Эллен делали прекрасной не только свежесть юности или даже пленительное выражение лица. Красота ее была столь же безупречна, сколь и ослепительна, никто не мог бы отрицать ее ни с чем не сравнимого совершенства. Всюду, где бы мне не случалось бывать, слышал я об Эллен самые восторженные речи. Что бы там ни говорить о могуществе любви, но общее мнение и для нее играет свою роль: больше всего укрепляется и утверждается чувство, если гордишься тем, кого любишь. Когда все кругом прославляли ее красоту, когда я убеждался, что живой ум, способность увлекательно вести беседу, точность суждении и вместе с тем блеск воображения являются для внутренней ее сущности качествами еще более яркими, чем красота для внешнего облика, мое нежное чувство и стремление назвать ее своей еще усиливались. Еще тверже держался я своего выбора, и в десять раз горше были для меня стоявшие между нами препятствия.

И все же имелось одно обстоятельство, о котором я думал неотвязно, думал с надеждой, несмотря на все улики против Реджиналда. Когда обыскивали карманы несчастного Тиррела, денег, о которых он со мной говорил, так и не нашли. Пусть Гленвил был убийцей – он не мог оказаться грабителем. Правда, во время схватки не на жизнь, а на смерть, которая, по всей видимости, тогда произошла, деньги могли выпасть из карманов убитого и либо затеряться в длинной, густой траве, пышно разросшейся кругом, либо упасть в мрачную илистую заводь, у которой совершилось убийство.

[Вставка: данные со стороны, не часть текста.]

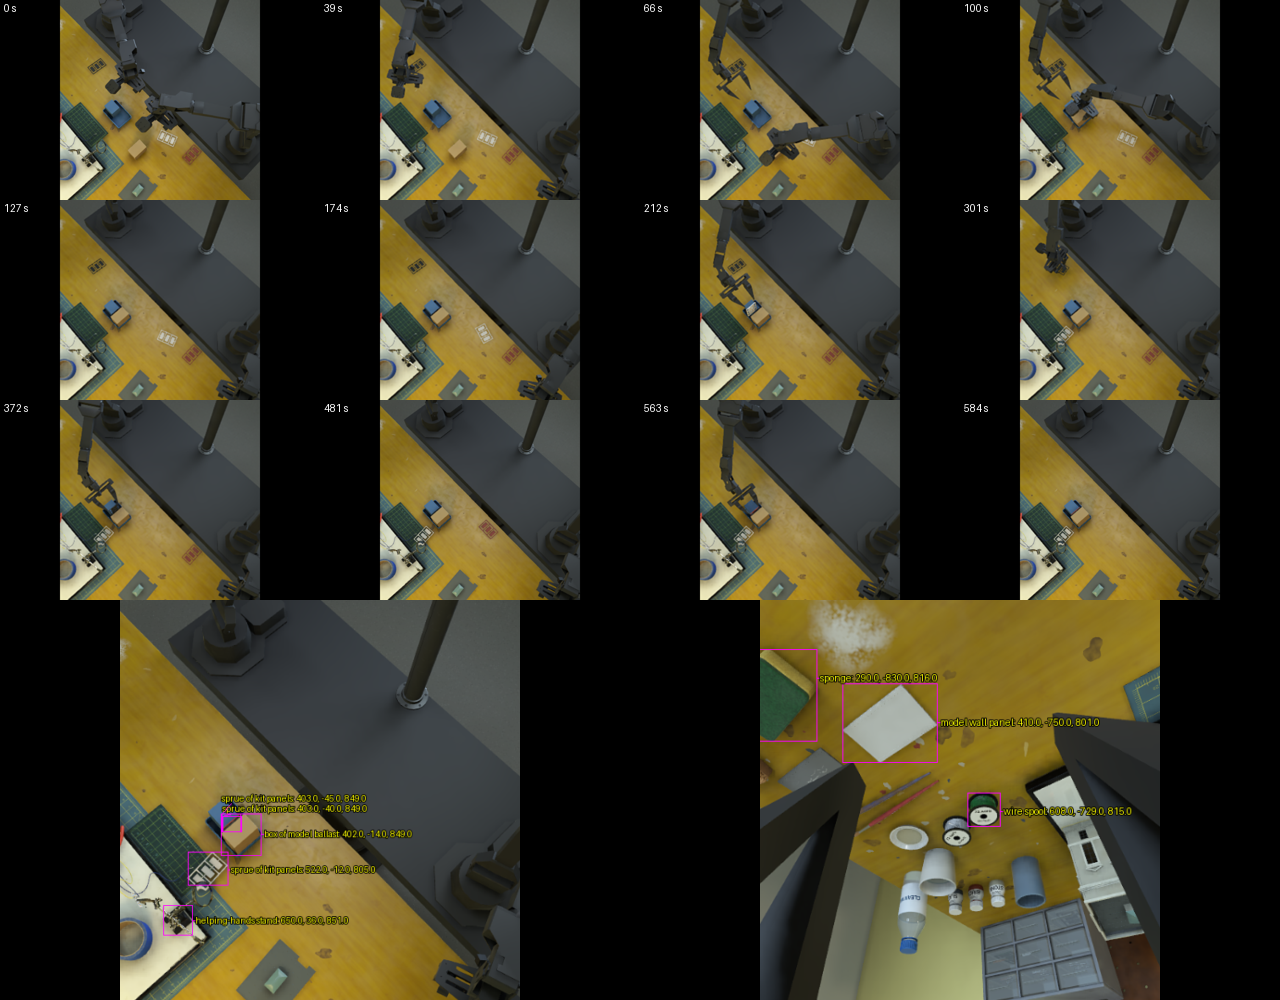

Возможно было другое – Торнтон, зная, что покойный имел при себе столь крупную сумму, и не подозревая, что он сообщил об этом мне или кому-нибудь другому, мог (когда они с Доусоном первыми подъехали к этому месту) не удержаться от такого искушения. Тут как бы зияла щель, пропускавшая луч надежды, а я и по натуре своей и в особенности сейчас, охваченный страстью к Эллен, был слишком увлекающимся человеком, чтобы не обратиться к этому лучу во мраке, тяготевшем над моей душою.